His "...reporter's instinct told ...[him] it could be a very big story...". It may well be. Now that he has identified such a story, he must take his investigative journalist skills and head off to Somalia to see if he can "...demonstrate[d] that US-born children of Somali refugees are more prone to autism than the other kids of ... Somalia...".
This should not be too difficult for an investigative reporter of Mr. Kirby's skills. If it is, then he can always call on his henchman, Dany Olmsted, ace investigative reporter who could not find the Clinic For Special Children in Amsih Country, along with him.
And, Mr. Kirby is right. If Somali children have the same incidence of autism in Somalia as they do here, it will mean that there is nothing out of the ordinary for them in the US.
Let's make sure that Mr. Kirby is properly equipped for such a journey, a quest for knowledge. First, he needs a packet of pencils to enter data in his Ace Reporter notebook. (Pencils are recommended, to allow for ewasy adjusting or data if the facts do not fit.) OK, that's it for his reporter's equipment.
Next, and possibly more important, he'll need some personal protection. No, I do not mean underarm deodorant. I mean vaccinations. Here is what the CDC recommends:
Vaccination or Disease
Recommendations or Requirements for Vaccine-Preventable Diseases
Recommended if you are not up-to-date with routine shots such as, measles/mumps/rubella (MMR) vaccine, diphtheria/pertussis/tetanus (DPT) vaccine, poliovirus vaccine, etc.
CDC yellow fever vaccination recommendation for travelers to Somalia: For all travelers >9 months of age Somalia requires travelers arriving from countries where yellow fever is present to present proof of yellow fever vaccination. Vaccination should be given 10 days before travel and at 10 year intervals if there is on-going risk.
Hepatitis A or immune globulin (IG)
Recommended for all unvaccinated people traveling to or working in countries with an intermediate or high level of hepatitis A virus infection (see map) where exposure might occur through food or water. Cases of travel-related hepatitis A can also occur in travelers to developing countries with "standard" tourist itineraries, accommodations, and food consumption behaviors.
Recommended for all unvaccinated persons traveling to or working in countries with intermediate to high levels of endemic HBV transmission (see map), especially those who might be exposed to blood or body fluids, have sexual contact with the local population, or be exposed through medical treatment (e.g., for an accident).
Recommended for all unvaccinated people traveling to or working in East Africa, especially if visiting smaller cities, villages, or rural areas and staying with friends or relatives where exposure might occur through food or water.

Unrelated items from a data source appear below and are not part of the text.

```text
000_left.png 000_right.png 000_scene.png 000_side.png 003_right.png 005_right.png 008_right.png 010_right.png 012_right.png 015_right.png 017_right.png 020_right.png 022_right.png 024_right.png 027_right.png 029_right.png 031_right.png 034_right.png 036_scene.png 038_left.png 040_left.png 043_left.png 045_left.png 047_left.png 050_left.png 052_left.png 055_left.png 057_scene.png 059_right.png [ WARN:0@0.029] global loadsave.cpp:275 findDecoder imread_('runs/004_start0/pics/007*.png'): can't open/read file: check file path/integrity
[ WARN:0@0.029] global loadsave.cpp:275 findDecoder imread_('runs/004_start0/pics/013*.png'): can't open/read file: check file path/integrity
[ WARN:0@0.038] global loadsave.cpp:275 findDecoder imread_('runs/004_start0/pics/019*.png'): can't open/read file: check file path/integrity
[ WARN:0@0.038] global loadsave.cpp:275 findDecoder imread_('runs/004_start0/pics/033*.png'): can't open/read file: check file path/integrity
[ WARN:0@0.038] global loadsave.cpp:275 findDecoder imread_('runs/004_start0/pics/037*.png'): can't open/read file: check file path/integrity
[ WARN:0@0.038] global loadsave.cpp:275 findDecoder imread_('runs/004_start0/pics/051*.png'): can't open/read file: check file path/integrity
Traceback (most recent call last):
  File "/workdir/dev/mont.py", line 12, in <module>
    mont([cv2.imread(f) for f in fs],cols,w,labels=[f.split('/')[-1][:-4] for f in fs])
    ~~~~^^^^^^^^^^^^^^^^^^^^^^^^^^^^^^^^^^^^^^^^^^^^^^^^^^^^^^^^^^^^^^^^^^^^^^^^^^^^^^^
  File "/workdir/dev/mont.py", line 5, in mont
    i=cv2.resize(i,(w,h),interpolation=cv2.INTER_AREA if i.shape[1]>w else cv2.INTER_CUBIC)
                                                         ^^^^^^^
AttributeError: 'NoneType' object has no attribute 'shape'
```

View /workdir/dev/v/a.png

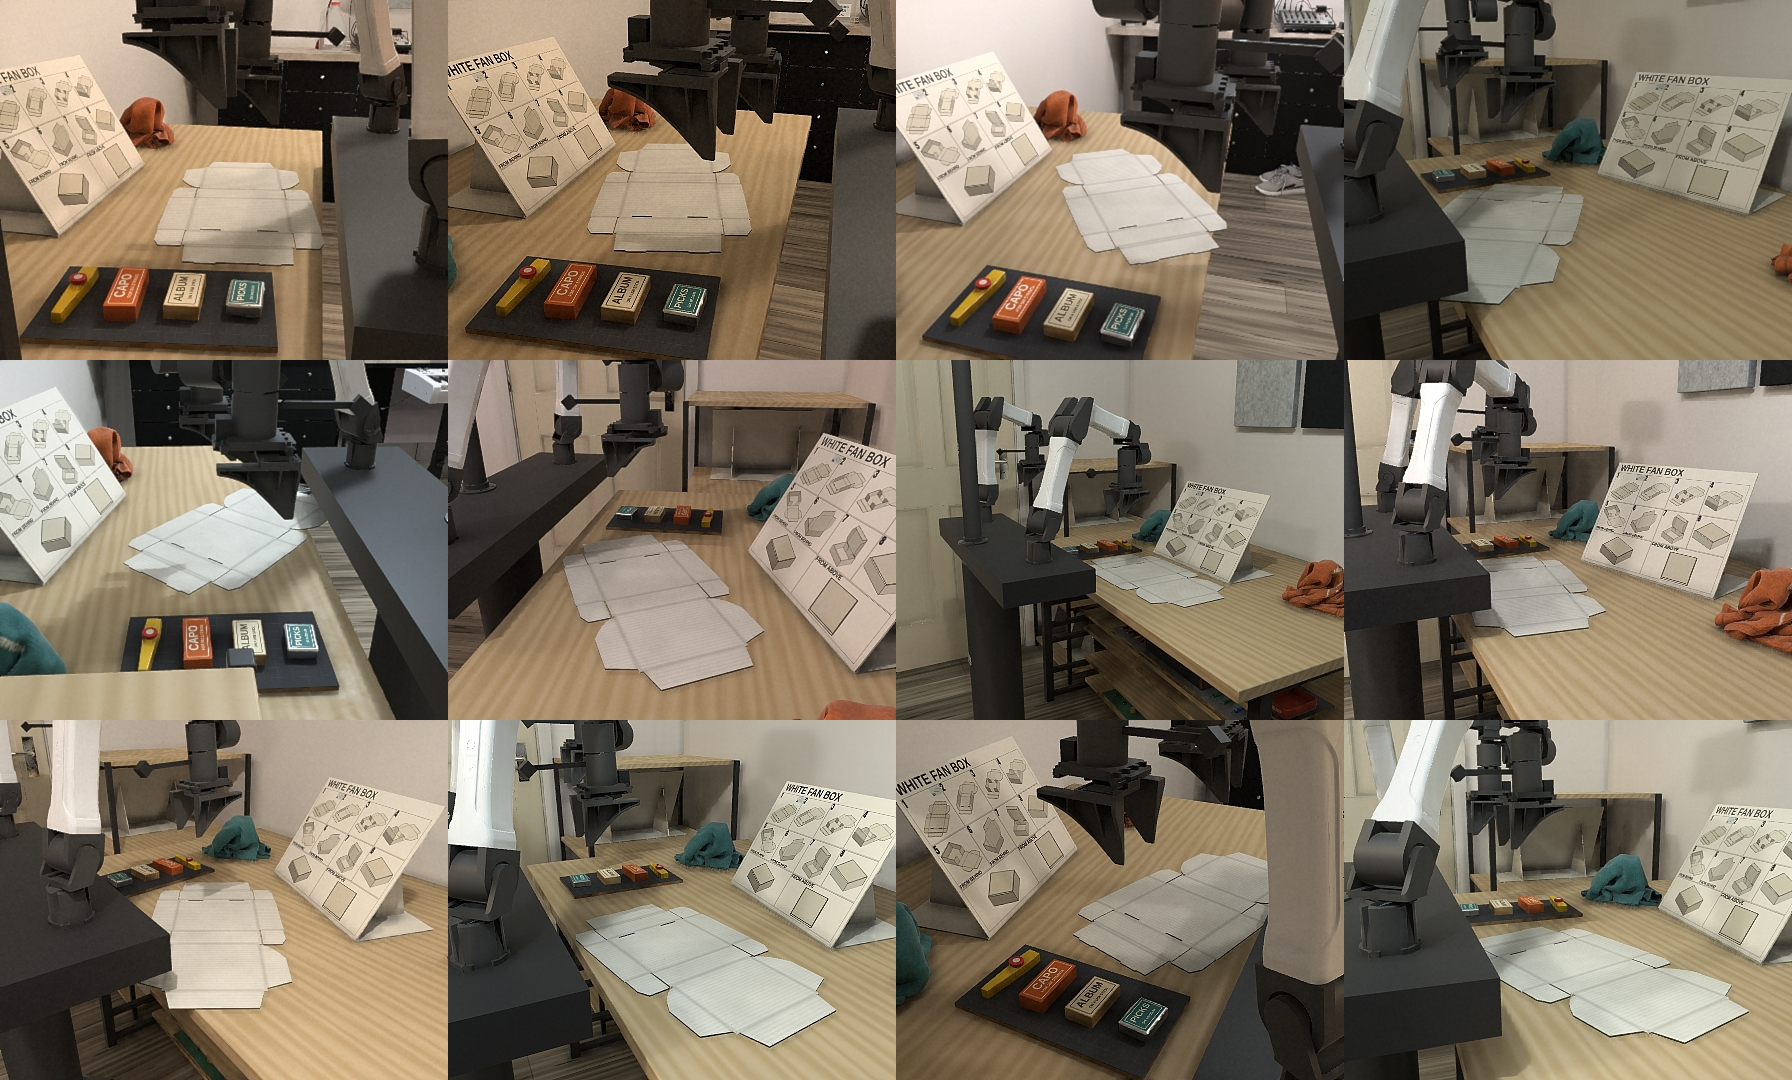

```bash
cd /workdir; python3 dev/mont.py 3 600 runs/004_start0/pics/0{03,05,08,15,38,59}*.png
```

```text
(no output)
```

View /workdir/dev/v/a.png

Recommended for travelers spending a lot of time outdoors, especially in rural areas, involved in activities such as bicycling, camping, or hiking. Also recommended for travelers with significant occupational risks (such as veterinarians), for long-term travelers and expatriates living in areas with a significant risk of exposure, and for travelers involved in any activities that might bring them into direct contact with bats. Children are considered at higher risk because they tend to play with animals, may receive more severe bites, or may not report bites. Note: Rabies vaccine is temporarily in limited supply. For updates on the rabies vaccine supply, please check the Rabies News and Highlights page regularly.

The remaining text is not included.